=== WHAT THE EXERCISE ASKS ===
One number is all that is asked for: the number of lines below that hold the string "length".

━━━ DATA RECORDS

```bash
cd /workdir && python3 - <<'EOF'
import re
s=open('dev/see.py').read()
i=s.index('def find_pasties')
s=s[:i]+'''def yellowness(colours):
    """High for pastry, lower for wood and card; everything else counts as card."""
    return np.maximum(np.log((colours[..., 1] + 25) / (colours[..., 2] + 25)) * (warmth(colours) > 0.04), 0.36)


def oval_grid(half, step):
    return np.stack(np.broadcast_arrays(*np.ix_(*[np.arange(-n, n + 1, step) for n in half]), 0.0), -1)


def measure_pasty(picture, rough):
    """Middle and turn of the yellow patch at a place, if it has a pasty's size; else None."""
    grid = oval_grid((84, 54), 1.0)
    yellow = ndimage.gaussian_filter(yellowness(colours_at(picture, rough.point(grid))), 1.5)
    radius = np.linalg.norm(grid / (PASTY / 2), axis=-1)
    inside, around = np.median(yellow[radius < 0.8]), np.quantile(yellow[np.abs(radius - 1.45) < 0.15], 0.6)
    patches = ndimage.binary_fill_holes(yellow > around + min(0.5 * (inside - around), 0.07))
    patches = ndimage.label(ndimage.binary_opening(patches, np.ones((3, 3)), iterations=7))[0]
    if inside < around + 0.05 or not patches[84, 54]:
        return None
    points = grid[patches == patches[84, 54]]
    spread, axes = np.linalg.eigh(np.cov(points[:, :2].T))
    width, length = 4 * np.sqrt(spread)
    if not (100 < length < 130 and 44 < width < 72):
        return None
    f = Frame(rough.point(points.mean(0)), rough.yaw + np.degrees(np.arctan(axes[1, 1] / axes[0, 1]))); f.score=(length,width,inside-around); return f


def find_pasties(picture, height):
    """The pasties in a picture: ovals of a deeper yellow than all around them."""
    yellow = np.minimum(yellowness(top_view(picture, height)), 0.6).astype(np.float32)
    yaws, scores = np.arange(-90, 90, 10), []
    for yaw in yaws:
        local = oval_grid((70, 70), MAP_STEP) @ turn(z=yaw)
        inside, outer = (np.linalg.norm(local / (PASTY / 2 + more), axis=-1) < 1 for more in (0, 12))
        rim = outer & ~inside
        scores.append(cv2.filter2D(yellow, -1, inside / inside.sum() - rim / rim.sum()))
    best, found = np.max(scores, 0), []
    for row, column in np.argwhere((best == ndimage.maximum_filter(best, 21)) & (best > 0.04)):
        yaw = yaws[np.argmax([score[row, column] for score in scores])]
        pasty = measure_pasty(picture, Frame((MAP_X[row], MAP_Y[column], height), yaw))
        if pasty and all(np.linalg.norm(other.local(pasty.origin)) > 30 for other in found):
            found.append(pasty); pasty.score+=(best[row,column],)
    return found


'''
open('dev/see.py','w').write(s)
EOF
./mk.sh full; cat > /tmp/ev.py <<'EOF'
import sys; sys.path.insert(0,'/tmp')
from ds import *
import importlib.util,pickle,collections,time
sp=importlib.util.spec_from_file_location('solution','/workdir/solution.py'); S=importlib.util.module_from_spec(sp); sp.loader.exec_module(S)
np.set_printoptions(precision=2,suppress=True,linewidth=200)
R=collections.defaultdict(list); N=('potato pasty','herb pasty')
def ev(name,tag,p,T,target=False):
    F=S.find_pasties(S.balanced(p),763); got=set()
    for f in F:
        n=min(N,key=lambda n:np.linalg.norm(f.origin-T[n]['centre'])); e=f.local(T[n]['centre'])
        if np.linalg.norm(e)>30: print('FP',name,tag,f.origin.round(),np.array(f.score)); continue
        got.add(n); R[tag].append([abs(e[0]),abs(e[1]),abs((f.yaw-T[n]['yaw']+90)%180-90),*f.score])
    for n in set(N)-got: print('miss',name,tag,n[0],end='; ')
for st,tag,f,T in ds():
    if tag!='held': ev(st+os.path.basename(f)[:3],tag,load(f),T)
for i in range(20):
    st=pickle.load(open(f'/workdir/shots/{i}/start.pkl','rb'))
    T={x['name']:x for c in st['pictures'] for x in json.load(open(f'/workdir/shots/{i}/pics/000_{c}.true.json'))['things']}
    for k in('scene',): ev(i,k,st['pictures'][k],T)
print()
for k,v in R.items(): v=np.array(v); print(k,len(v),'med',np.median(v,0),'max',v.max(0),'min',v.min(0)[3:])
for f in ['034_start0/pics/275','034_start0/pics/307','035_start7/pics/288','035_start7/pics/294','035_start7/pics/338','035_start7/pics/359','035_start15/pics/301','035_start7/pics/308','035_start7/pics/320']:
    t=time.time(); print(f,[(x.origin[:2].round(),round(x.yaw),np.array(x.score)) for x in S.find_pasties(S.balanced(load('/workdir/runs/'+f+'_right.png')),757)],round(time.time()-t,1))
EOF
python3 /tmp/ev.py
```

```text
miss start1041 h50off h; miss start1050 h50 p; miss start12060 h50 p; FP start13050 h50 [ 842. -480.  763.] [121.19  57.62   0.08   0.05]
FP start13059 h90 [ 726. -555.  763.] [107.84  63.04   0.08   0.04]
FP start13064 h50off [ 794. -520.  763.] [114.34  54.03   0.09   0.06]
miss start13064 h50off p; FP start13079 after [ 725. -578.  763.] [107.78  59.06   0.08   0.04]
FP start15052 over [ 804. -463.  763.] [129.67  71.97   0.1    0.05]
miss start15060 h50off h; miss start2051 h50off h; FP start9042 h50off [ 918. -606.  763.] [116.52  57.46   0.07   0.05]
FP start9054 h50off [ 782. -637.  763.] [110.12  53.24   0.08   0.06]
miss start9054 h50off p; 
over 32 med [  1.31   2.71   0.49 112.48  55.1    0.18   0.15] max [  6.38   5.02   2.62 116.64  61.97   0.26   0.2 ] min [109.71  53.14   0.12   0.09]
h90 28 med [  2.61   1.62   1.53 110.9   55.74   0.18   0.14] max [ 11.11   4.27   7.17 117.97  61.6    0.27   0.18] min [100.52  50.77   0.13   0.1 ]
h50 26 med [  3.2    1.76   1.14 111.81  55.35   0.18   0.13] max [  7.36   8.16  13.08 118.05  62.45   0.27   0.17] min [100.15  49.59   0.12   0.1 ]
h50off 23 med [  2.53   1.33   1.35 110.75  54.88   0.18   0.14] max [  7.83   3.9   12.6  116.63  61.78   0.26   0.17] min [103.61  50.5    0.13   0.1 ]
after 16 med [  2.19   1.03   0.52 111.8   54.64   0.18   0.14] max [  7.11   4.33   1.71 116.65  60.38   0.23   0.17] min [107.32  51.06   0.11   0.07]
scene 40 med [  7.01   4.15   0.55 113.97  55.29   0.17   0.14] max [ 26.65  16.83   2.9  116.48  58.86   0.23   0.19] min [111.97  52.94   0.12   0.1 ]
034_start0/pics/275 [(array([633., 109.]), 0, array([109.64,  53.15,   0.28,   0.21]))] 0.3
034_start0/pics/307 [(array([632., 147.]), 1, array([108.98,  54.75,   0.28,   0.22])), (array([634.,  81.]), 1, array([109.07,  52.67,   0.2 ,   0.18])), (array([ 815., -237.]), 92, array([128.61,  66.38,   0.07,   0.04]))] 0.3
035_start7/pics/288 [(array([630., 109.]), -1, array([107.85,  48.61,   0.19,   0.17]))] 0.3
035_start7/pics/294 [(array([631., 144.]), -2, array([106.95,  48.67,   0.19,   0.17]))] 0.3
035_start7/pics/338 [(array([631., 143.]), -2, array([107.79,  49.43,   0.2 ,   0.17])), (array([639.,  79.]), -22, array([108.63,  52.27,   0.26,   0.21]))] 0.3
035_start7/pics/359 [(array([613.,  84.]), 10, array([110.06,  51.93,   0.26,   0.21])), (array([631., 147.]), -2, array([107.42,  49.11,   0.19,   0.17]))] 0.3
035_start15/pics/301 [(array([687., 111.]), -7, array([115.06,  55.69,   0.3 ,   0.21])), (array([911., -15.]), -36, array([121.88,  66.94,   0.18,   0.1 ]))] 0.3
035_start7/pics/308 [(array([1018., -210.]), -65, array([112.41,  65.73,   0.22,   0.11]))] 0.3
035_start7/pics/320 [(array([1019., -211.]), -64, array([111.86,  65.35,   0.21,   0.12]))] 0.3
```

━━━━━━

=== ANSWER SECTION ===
3